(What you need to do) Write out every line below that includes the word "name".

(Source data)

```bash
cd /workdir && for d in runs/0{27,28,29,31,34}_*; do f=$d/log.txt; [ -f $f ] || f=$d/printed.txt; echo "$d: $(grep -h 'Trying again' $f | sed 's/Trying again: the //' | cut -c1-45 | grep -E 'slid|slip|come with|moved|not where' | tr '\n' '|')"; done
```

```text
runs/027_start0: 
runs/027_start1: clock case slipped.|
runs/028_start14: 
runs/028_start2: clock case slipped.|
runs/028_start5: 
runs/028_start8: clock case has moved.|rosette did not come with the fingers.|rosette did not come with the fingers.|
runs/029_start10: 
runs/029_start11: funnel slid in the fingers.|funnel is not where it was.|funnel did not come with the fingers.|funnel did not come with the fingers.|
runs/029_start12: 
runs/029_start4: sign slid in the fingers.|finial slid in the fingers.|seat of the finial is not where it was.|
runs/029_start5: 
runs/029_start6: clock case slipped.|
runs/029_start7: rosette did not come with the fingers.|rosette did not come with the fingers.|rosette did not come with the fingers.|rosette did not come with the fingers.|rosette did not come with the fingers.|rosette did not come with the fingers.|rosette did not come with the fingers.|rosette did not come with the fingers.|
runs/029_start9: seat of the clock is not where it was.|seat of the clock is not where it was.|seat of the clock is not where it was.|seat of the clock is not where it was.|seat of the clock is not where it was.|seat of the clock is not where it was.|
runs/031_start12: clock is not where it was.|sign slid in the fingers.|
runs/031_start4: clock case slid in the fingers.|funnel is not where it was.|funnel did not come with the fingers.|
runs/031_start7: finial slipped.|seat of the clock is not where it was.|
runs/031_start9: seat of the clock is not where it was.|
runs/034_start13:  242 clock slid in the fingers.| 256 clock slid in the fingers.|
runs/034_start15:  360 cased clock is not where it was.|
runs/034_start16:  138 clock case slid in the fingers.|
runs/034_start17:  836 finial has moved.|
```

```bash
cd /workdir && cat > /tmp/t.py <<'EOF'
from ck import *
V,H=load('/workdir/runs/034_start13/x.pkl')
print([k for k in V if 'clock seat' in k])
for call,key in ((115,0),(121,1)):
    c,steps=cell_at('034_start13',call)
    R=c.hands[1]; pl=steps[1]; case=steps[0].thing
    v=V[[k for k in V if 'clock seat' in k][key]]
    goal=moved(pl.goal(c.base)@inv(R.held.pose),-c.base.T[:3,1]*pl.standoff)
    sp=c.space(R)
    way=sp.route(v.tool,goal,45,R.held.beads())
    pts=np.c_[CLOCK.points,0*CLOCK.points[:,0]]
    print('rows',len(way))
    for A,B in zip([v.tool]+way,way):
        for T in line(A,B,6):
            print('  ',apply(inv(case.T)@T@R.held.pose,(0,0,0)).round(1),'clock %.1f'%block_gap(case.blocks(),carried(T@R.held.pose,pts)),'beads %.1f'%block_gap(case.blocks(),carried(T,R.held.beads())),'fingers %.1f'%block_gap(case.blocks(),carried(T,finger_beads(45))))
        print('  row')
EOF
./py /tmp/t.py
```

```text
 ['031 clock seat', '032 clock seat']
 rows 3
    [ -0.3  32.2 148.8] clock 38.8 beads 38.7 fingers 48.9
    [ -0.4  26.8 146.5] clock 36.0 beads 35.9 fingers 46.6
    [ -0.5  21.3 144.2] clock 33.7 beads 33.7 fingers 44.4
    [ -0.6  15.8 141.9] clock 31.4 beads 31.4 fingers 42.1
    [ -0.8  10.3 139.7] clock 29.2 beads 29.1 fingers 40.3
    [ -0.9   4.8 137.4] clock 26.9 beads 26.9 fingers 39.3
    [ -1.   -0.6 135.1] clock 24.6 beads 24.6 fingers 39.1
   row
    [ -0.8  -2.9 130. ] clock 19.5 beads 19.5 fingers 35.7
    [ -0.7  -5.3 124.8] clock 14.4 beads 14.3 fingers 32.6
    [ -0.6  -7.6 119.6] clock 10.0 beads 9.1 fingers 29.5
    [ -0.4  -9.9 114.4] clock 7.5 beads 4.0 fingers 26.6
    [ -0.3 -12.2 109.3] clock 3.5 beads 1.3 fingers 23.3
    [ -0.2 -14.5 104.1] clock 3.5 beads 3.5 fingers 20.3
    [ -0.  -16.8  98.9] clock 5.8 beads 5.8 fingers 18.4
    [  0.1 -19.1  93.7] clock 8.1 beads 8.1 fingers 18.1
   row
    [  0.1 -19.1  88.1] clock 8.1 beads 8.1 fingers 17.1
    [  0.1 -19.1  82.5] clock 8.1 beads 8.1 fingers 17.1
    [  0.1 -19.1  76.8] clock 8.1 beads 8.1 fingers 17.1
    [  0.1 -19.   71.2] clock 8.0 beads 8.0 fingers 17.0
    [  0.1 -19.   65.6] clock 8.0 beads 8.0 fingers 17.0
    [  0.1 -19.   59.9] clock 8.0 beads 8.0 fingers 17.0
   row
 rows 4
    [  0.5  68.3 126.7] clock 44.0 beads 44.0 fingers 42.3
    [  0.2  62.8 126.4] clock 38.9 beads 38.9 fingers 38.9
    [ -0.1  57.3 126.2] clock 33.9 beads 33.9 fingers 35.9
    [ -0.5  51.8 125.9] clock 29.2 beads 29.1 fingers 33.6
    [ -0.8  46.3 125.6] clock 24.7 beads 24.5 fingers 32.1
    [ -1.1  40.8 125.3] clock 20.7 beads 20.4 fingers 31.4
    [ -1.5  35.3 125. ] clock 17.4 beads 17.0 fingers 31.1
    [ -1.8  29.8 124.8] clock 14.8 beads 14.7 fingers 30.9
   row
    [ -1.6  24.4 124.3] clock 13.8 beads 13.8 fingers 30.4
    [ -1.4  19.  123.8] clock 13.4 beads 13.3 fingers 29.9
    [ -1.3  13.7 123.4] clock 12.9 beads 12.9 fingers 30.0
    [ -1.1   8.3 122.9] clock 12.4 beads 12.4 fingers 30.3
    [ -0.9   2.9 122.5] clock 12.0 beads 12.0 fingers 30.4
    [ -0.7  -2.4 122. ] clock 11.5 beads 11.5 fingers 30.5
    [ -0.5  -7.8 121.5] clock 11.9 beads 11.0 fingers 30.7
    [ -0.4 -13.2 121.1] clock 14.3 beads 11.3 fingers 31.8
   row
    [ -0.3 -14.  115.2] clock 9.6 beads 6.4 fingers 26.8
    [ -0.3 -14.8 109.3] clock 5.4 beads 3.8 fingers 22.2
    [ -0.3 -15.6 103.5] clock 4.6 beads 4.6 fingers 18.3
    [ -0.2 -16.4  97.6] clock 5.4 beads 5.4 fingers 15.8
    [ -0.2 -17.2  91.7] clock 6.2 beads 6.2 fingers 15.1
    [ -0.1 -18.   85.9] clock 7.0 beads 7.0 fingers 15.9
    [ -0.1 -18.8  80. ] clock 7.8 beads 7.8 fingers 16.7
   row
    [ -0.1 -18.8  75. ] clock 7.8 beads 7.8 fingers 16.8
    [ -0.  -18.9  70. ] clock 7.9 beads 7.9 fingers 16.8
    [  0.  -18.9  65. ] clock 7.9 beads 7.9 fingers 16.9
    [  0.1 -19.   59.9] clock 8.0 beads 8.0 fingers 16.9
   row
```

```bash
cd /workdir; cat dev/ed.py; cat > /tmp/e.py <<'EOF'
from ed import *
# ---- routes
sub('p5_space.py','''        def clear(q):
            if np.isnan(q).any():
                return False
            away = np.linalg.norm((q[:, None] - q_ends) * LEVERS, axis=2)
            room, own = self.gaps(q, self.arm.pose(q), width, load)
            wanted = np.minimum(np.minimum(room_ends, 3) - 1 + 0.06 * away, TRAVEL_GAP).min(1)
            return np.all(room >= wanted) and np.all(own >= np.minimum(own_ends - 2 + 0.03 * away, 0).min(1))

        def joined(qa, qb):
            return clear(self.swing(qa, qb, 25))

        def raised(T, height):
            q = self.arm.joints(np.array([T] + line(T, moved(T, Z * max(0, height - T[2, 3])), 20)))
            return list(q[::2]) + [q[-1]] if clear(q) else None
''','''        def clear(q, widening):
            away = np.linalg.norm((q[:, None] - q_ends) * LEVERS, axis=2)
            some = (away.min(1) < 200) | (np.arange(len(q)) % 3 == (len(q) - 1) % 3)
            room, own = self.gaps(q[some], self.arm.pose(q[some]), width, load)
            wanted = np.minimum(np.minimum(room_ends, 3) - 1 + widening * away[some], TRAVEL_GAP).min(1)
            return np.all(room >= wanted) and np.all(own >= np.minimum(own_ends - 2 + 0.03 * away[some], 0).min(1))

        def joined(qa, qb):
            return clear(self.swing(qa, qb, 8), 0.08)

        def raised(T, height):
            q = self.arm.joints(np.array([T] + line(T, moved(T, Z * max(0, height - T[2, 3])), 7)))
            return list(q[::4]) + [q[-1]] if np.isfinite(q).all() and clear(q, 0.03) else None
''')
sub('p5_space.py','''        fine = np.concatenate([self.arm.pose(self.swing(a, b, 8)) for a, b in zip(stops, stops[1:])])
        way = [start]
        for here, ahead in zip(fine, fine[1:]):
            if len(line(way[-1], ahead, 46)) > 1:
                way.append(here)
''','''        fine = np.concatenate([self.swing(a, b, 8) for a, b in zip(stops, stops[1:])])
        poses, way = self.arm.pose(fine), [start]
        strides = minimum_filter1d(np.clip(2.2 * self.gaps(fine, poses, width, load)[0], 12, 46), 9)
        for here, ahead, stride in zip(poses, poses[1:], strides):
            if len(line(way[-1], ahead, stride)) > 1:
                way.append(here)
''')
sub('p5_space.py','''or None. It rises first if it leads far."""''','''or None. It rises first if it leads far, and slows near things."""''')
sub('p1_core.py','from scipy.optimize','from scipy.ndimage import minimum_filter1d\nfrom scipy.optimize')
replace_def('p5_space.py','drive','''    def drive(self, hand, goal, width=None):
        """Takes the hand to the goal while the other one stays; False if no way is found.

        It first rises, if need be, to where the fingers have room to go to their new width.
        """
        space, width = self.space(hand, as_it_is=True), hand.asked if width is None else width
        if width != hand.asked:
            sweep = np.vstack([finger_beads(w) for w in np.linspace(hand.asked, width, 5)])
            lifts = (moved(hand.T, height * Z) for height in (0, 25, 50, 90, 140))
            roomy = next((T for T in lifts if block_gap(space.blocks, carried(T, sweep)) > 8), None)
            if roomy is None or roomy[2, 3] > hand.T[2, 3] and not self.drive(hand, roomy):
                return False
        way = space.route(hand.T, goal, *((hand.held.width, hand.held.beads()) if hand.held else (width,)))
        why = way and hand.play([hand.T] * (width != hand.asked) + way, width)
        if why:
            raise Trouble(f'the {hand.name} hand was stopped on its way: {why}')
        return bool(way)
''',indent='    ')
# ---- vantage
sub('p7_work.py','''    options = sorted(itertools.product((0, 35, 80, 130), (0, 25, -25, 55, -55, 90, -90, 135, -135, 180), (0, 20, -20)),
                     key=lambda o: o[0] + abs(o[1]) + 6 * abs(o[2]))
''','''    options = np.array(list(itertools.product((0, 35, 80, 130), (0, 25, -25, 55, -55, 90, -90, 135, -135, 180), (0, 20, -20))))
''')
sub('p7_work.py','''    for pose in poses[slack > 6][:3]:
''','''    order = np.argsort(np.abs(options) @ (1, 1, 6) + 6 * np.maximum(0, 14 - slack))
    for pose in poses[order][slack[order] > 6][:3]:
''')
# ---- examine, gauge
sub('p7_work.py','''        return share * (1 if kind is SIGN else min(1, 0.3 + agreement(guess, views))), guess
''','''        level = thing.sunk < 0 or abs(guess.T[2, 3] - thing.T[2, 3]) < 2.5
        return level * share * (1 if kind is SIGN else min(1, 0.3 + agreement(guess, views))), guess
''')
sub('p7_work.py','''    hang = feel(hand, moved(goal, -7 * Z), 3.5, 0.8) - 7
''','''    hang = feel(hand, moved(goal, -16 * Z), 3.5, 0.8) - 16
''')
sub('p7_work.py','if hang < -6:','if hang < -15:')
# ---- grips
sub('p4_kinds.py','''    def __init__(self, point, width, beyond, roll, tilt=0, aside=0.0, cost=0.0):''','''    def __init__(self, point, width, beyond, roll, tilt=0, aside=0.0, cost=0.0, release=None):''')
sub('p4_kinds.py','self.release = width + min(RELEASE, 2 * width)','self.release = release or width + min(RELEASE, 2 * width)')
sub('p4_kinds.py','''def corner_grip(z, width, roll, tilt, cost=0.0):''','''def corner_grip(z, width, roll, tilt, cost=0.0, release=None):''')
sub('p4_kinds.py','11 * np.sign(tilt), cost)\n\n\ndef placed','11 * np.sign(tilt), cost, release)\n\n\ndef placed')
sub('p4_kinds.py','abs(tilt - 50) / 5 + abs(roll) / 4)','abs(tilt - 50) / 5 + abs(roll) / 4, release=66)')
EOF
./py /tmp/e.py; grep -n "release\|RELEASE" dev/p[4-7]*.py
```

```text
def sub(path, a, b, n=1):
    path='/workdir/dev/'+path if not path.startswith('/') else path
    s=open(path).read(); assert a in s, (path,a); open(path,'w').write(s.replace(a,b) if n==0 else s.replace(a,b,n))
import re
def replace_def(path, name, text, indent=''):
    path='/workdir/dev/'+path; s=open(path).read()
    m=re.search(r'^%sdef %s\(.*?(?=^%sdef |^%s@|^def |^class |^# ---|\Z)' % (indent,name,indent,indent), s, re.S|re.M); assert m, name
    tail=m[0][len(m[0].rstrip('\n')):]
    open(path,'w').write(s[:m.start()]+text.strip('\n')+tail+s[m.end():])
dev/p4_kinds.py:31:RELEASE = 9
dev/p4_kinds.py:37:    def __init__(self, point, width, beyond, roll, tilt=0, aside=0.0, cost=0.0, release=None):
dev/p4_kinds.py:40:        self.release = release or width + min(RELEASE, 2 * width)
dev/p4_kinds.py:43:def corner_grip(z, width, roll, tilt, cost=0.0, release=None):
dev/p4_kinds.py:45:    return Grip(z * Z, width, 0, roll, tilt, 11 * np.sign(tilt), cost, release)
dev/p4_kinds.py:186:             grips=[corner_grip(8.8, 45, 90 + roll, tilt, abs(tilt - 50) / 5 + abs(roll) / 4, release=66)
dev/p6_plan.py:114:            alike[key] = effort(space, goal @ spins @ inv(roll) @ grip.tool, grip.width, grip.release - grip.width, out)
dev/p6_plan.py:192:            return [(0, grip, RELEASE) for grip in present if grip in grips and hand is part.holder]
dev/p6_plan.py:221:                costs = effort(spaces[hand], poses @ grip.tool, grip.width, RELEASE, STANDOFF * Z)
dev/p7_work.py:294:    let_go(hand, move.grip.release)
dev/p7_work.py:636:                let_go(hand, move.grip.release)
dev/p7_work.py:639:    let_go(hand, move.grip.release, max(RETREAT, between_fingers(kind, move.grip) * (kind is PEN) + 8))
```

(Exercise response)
            raise Trouble(f'the {hand.name} hand was stopped on its way: {why}')
def replace_def(path, name, text, indent=''):
    m=re.search(r'^%sdef %s\(.*?(?=^%sdef |^%s@|^def |^class |^# ---|\Z)' % (indent,name,indent,indent), s, re.S|re.M); assert m, name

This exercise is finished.